Iran and world powers agreed in talks in Istanbul to hold a more in-depth meeting in Baghdad next month where, Western nations warned Tehran, much must be done to ease fears that it is seeking nuclear arms.
EU High Representative of the Union for Foreign Affairs and Security Policy Catherine Ashton said there had been “constructive and useful” talks in Istanbul on Saturday with Iranian chief negotiator Saeed Jalili, but said that the meeting in Iraq on May 23 must “take us forward in a very concrete way.”
Echoing her, the US and other Western nations stressed the need for the next round of discussions to get to the core of the almost decade-old standoff over Tehran’s nuclear program.
The Istanbul talks involved the so-called P5+1 grouping — the US, Russia, China, Britain, France and Germany — and Iran, in the first such gathering for over a year, and after months of rising tensions.

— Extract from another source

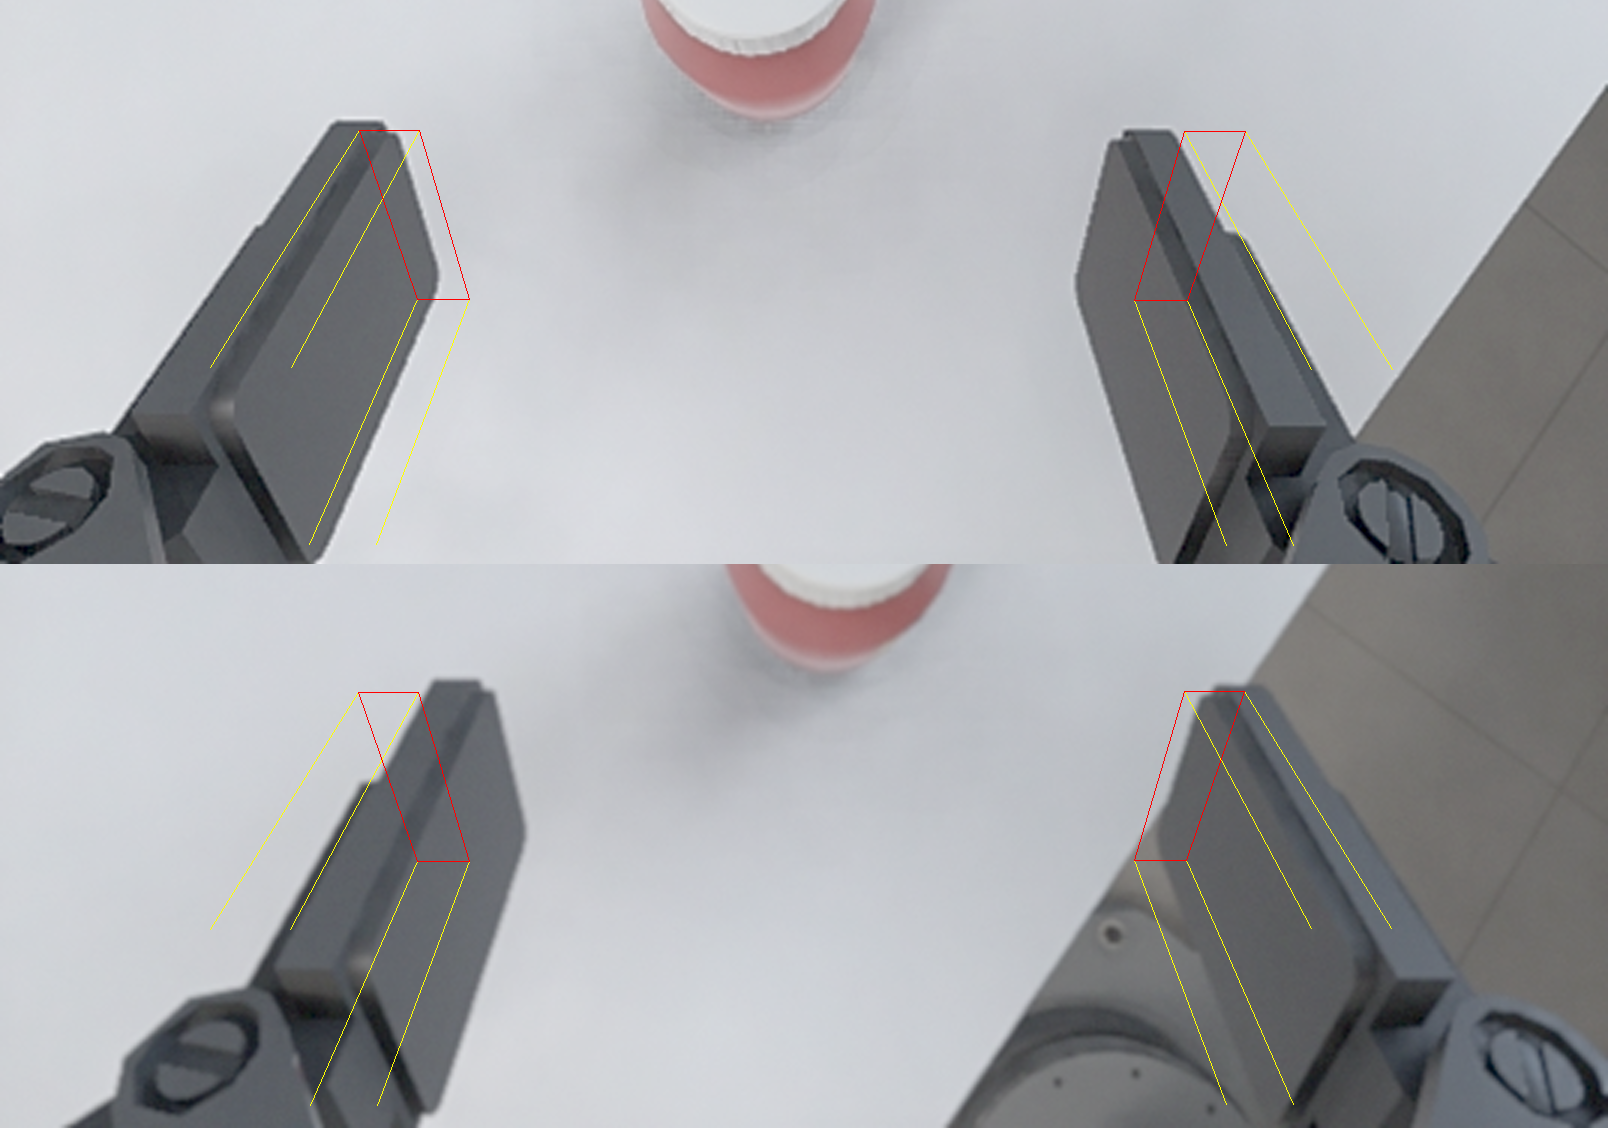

The UN Security Council has imposed four rounds of sanctions on Iran due to suspicions that its avowed civilian nuclear program is a cover for a secret atomic weapons drive, a charge Iran vigorously denies.
The international community’s main concern, particularly for Iran’s arch foe Israel, is Tehran’s growing capacity to enrich uranium, which can be used for peaceful purposes, but also, when purified further, for a nuclear weapon.
The White House hailed the “positive attitude” from Iran and world powers on Saturday — but US Deputy National Security Adviser Ben Rhodes reiterated Washington’s call for Tehran to take “concrete steps.”
British Foreign Secretary William Hague was also cautious, saying in a statement that the Istanbul talks “were a first step towards that objective, but there is still a long way to go.”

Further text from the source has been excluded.